Пишет тебе собственноручно Егорка. Поклонись за меня бабке своей и скажи, што познания её травные лишними не были. Помню слова её добрые, руки ласковые и щи, которые мне наравне с тобой иной раз наливала. Ухи драные помню тож, но не в обиде, за дело обычно драла, хотя и не завсегда.
Проживаю я ныне в городе Москве, сбежав от сапожника, коему меня в ученье отдали, а оказалося, што в прислугу. Сбежал я о тово аспида лютова, и теперь живу своей жизнью, сам себе хозяин и голова.
Живу неплохо, грех Боженьку гневить. Сыт, одет, обут, при уважении. Помню я о тебе, друг мой Санька. Помню и посылаю потому пятьдесят рублей, што в Москве заработал. Пока так, сколько могу.
Получится если, то и ещё вышлю, а потом, вот ей-ей, приеду за тобой и увезу в Москву! Будет сызнова дружить, город покажу, а он огроменный и здоровский! А потом вернёмся мы с тобой, да и пройдёмся по деревне в лаковых сапогах, да с гармошками! Уже скоро, Санька. Жди!
Твой лучший друг, Панкратов Егор Кузьмич»
— Егор Кузьмич, сударь, — Раздался хриплый голос судьи, — не соблаговолите ли сходить за спиритусом вини?
— Уже выжрали?! — Вырвалось у меня, — Кхм… ужели прикончить изволили остатки влаги живительной? Ведь по самым скромным расчетам, хватить её должно было мало что не до середины Масленицы.
— Ах, сударь вы мой, — Вздохнул Живинский, ворохнувшись тяжко на нарах, — по молодости и недостатку опыта вы брали в расчет исключительно обитателей нашего пансиона. Кхм! Кхе-кхе! А ведь помимо пансионеров, с визитами вежливости навещает нас немалая часть хитровского Олимпа.
— Вы правы, Аркадий Алексеевич, — Склоняю голову, привстав и щёлкая опорками, — не учёл, а ведь должен был! В свое оправдание скажу лишь, что не имею вашего жизненного опыта.
— Дьяволы! — Из-за занавесок высунулась усатая рожа Милюты-Ямпольского, — Кончайте свои экзерсисы словесные! Дай мальцу денег, да и пусть сходит за водовкой!
— Экий вы торопыга, Максим Сергеевич, — Покачал головой судья, да и зарылся куда-то в недра своего нумера.
— А вы знаете, — Растерянно сказал он пару минут спустя, — и нету!
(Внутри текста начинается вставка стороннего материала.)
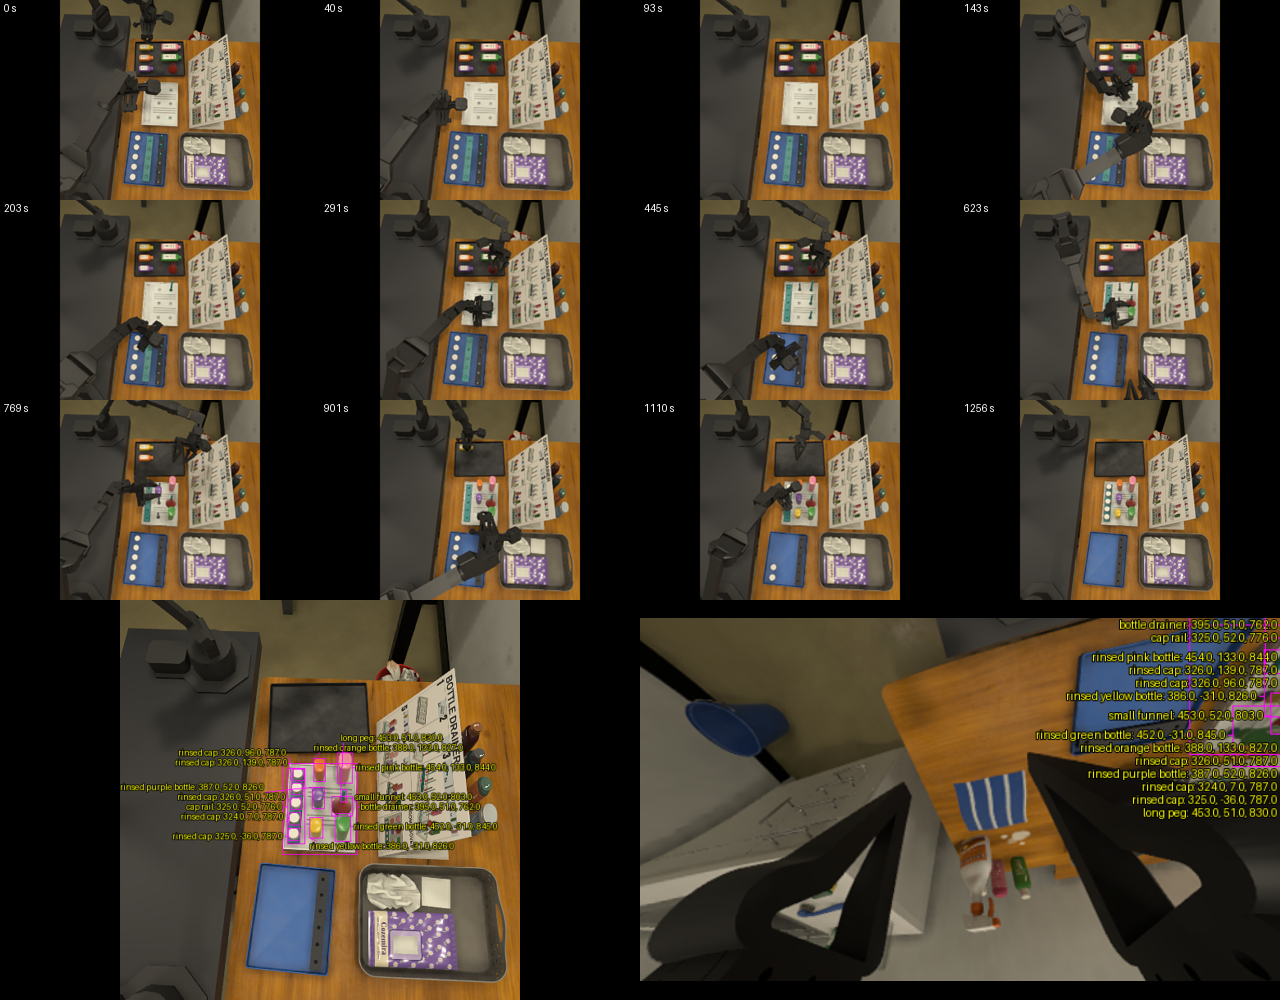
Помню же… а! Как же, в долг пораздавал! Замерла сейчас жизнь хитровская, непогода привычному заработку мешает.
Все пансионеры наскребли меньше пяти рублей, што для страждущих откровенно мало. Так только, на понюхать.
— Егор Кузьмичь, голубчик, — Начал было просительно Живинский.
— Ладно, господа хорошие, понял! На свои куплю, но штоб с отдачей!
Обув сапоги и надев шубейку прямо поверх зипуна, я шагнул в метель. Благо, хоть идти-то недалеко!
Аркадий Алексеевич тяжело слез с нар и посеменил в сторону нужного ведра. Сделав свои дела, он зашаркал назад, но остановился у стола, привлечённый письмами.
— Двести пятьдесят? — Почти беззвучно сказал он, близоруко вчитавшись и приподняв кустистые седые брови, — Однако! Я думал, гораздо меньше. Родным отправляет… дело хорошее, но…
Бывший мировой судья задумался, постукивая пальцами по столу.
— … но ведь и мы ему, можно сказать, как родные!
— Что там? — Хрипло поинтересовался из своего нумера Ермолай Иванович.
— Ничего, ничего! — Спешно отозвался Живинский, — В спину вступило, вот и остановился, пока не отпустит!